On March 8, 2012 New York’s Appellate Division, First Department, denied summary judgment motions filed by two former executives of American International Group, Inc. (“AIG”), ex-CEO Maurice “Hank” Greenberg and ex-CFO Howard Smith, and New York’s Attorney General (“AG”), clearing the way for the now seven-year-old case to go to trial.

The case against the two former executives alleges violations of Executive Law § 63(12) and the Martin Act, General Business Law § 352 et seq.  The case alleges statutory violations against the former executives based upon their role in fraudulent transactions designed to portray an unduly positive picture of the insurer’s loss reserves and underwriting performance.  The insurer, formerly the largest insurance company in the world, entered into a settlement agreement with the AG.  The AG and both the former executives filed summary judgment motions.  In its motion, the AG argued that the executives knew of, and participated in, two unlawful reinsurance schemes.  For their part, the executives argued that the AG’s enforcement powers under the Martin Act and Executive Law are preempted by federal law.

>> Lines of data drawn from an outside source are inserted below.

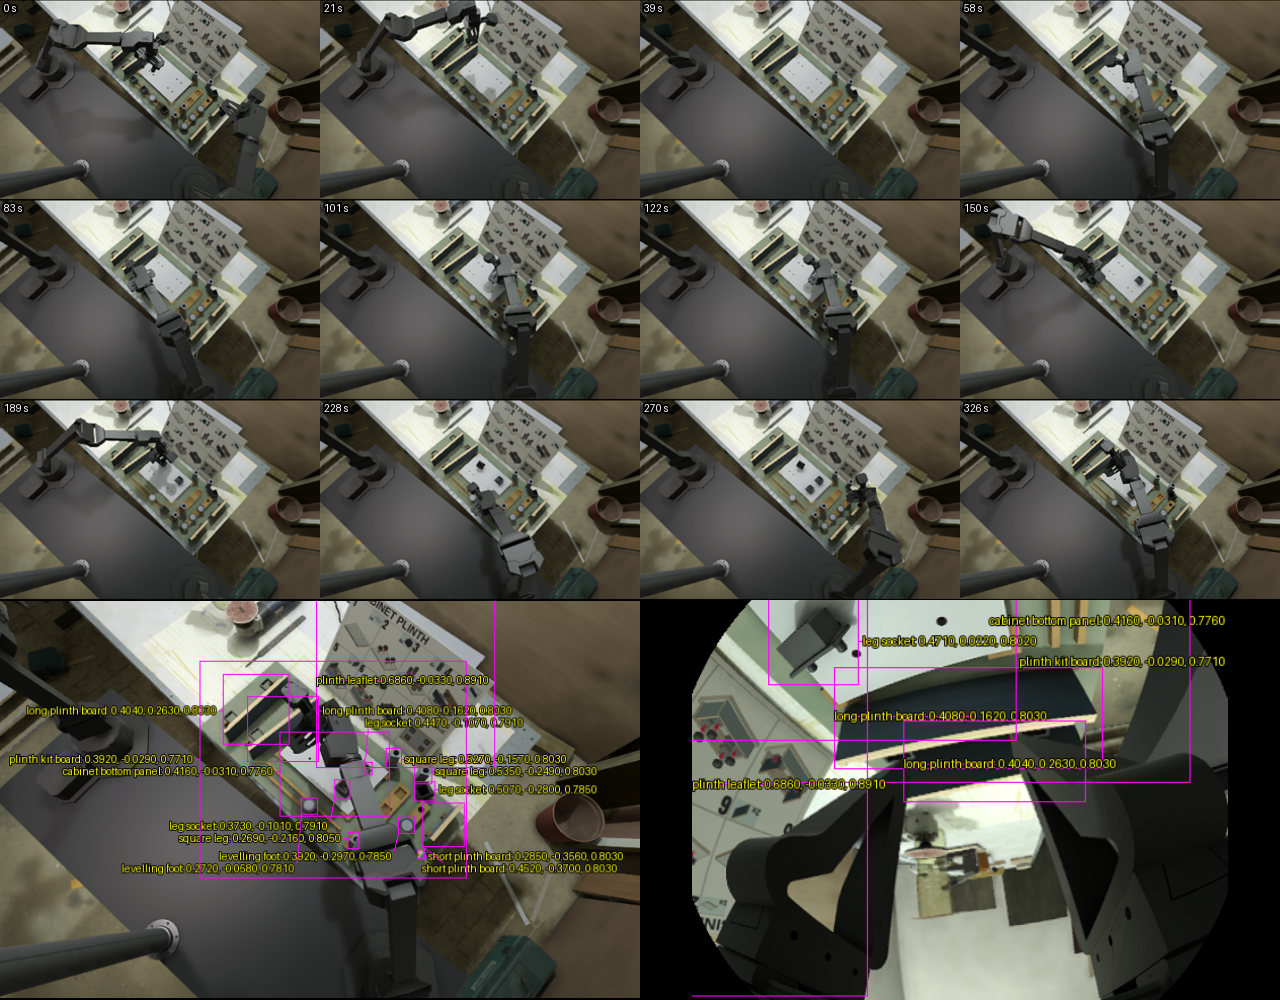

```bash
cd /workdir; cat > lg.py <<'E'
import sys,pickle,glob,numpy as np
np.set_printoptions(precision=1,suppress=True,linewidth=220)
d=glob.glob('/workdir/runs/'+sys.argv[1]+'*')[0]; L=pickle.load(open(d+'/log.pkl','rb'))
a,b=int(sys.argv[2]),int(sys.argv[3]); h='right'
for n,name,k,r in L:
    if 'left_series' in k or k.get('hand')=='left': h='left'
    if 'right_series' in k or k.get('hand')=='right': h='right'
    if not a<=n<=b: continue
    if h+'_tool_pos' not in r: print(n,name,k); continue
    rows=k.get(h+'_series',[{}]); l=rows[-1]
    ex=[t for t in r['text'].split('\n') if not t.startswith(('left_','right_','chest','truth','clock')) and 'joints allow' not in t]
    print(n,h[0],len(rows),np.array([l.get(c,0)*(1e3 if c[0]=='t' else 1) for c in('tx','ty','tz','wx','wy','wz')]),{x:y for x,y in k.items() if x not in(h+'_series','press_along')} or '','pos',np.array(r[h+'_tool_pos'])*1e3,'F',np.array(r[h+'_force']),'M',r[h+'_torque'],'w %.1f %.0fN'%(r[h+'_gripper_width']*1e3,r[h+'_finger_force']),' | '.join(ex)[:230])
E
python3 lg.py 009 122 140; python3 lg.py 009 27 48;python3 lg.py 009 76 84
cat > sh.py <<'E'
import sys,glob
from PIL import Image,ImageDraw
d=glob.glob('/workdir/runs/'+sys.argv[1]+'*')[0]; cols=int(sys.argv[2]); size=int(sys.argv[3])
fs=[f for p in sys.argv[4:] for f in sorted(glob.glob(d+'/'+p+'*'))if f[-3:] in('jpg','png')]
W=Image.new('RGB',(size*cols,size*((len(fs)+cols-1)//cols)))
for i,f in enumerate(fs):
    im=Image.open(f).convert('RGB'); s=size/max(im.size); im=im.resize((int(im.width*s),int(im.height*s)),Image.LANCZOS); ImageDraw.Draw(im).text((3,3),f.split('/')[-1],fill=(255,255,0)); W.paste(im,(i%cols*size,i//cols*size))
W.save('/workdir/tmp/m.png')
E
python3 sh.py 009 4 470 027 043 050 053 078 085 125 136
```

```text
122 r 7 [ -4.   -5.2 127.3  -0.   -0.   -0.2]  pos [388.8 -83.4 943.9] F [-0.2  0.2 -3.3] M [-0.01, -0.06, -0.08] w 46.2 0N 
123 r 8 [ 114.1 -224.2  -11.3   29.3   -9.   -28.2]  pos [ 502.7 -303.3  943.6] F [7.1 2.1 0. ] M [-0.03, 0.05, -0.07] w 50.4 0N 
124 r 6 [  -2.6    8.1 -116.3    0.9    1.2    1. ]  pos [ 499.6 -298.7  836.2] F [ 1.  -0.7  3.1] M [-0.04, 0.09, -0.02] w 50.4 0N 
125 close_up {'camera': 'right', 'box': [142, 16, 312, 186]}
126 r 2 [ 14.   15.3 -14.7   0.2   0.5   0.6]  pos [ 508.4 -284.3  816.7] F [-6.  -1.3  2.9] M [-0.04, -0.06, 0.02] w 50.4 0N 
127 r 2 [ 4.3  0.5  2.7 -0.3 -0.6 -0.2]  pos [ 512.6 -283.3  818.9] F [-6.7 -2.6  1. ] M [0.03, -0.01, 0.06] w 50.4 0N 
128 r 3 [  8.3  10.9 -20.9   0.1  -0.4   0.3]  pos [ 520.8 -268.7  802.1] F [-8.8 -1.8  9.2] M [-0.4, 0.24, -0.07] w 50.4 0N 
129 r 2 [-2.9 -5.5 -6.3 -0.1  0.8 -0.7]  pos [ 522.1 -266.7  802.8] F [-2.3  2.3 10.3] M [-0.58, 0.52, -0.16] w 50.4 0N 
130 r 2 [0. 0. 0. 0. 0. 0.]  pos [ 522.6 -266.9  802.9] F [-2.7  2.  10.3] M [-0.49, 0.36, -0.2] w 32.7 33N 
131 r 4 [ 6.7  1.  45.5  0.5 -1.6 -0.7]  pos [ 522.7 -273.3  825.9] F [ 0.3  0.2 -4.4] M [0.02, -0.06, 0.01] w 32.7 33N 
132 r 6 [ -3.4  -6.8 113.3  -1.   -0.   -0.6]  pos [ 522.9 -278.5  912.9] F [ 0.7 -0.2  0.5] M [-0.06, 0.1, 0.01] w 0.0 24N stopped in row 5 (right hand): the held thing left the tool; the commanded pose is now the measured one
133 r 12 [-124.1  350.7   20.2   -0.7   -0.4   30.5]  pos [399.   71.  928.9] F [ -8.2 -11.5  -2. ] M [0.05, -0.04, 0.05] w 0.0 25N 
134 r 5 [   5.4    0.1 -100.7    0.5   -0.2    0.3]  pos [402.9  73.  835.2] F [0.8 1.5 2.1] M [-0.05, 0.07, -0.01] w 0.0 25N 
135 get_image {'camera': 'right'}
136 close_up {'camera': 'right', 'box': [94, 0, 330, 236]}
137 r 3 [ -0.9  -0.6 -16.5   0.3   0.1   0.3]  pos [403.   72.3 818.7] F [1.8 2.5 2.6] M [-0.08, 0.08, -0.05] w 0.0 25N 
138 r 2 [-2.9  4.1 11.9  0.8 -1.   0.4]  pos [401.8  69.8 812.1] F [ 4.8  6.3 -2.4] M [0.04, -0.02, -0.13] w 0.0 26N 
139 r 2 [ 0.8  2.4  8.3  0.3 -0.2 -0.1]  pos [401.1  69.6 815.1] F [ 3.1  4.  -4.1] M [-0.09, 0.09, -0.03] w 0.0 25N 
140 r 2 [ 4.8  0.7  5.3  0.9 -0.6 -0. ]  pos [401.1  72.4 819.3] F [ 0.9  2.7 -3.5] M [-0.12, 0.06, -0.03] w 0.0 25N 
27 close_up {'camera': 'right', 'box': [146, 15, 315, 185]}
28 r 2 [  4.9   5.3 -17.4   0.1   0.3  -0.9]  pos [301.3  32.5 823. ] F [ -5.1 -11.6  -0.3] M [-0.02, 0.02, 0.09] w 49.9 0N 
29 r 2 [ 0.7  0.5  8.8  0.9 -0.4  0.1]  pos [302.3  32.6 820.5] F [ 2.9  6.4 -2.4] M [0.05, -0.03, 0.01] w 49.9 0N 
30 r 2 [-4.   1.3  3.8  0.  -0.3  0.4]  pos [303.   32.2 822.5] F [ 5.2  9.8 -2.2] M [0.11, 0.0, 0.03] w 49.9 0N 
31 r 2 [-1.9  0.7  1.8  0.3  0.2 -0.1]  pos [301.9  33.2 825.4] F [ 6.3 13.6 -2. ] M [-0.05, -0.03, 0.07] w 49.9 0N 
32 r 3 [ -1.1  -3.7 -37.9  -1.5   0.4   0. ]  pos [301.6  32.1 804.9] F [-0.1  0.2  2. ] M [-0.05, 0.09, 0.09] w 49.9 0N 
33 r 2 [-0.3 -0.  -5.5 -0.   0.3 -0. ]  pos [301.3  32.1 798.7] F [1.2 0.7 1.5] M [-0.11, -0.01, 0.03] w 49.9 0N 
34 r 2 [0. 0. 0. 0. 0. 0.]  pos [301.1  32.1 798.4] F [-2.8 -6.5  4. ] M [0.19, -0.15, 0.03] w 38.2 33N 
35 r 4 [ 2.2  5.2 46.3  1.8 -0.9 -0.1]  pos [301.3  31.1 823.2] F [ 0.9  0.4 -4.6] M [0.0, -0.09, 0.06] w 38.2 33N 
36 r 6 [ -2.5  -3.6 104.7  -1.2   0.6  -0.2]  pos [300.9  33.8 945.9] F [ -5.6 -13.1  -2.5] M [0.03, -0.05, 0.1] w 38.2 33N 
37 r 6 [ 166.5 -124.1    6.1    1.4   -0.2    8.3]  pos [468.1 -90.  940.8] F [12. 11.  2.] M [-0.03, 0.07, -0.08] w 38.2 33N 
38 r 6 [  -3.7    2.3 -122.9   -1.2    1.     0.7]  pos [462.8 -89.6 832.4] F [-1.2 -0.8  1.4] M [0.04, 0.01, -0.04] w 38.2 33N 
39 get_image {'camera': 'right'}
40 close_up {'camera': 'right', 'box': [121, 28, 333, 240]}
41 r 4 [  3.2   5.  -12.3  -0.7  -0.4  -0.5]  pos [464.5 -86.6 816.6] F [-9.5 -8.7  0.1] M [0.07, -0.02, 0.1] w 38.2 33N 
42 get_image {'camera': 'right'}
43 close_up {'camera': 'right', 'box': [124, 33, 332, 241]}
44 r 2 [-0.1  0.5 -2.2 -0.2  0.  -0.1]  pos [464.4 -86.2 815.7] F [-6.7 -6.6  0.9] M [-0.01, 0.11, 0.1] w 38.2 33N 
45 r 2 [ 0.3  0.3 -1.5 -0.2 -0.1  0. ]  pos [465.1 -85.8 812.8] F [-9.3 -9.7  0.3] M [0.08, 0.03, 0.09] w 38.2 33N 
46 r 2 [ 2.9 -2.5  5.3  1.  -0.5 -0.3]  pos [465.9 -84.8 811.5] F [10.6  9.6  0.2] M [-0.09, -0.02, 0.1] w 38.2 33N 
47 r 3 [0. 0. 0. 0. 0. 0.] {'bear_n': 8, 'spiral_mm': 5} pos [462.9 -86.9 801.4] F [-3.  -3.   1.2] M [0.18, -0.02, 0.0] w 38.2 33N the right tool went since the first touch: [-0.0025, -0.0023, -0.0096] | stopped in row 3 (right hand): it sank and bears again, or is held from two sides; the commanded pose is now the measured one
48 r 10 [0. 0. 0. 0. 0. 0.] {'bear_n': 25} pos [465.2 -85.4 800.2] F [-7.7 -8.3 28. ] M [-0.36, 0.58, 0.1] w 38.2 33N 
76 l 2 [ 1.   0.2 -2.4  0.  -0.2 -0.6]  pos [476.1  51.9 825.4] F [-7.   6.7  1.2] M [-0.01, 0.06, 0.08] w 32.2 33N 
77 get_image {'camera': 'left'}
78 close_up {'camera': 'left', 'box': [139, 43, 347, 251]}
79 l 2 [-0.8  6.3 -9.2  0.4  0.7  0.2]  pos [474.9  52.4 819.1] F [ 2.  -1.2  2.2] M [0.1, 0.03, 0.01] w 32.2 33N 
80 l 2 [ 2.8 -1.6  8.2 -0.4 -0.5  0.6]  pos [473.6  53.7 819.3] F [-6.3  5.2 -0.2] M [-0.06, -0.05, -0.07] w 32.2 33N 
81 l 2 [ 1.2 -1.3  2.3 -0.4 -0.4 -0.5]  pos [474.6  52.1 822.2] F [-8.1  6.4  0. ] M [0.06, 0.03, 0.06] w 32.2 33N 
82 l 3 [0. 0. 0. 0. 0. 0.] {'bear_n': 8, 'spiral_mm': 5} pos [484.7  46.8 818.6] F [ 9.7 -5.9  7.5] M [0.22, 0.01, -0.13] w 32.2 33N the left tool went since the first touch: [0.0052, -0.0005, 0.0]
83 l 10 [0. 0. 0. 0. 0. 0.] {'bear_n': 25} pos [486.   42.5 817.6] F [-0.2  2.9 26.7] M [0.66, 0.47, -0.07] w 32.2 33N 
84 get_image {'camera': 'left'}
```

The trial court denied summary judgment to the executives, finding that there was no evidence that Congress intended to preempt the claims, and granted partial summary judgment to the AG based on a finding that the executives had knowledge of, and participated in, one of two challenged transactions, and that this behavior constituted violations of the Executive Law § 63(12) and General Business Law § 352-c(1)(a) and (c).

On appeal, the First Department found that the record evidence presented triable issues of fact as to whether the executives knew of, or participated in, the fraudulent aspects of both schemes given the nature and degree of their personal involvement in both of the challenged transactions. The appeals court ruled that summary resolution of the executives’ knowledge and participation in the two challenged schemes was not determinable as a matter of law.  Therefore, partial summary judgment in favor of the AG was inappropriate.

With regard to federal preemption issue, the appeals court agreed that there was no evidence that Congress intended to preempt the claims: “[N]othing in the language or legislative history of the cited legislation indicates Congress intended to preempt this civil enforcement action under the Martin Act and the Executive Law.”  In their motions, the executives had sought dismissal of the entire suit, arguing that the AG’s case was “expressly” barred by the Securities Litigation Uniform Standards Act of 1998.  They also claimed that the suit conflicted with Congress’s intent to create a uniform federal standard for securities litigation, pointing to the Private Securities Litigation Reform Act of 1995 and the National Securities Markets Improvement Act of 1996.  However, the First Department came to the opposite conclusion, writing: “In fact, the cited statutes, their legislative histories and the case law presuppose an important role for state attorneys general in investigating fraud and bringing civil actions to enjoin wrongful conduct, vindicate the rights of those injured thereby, deter future fraud and maintain the public trust.”

On May 14, 2012 the executives sought permission on to appeal the Third Department decision to the Court of Appeals, New York’s highest court.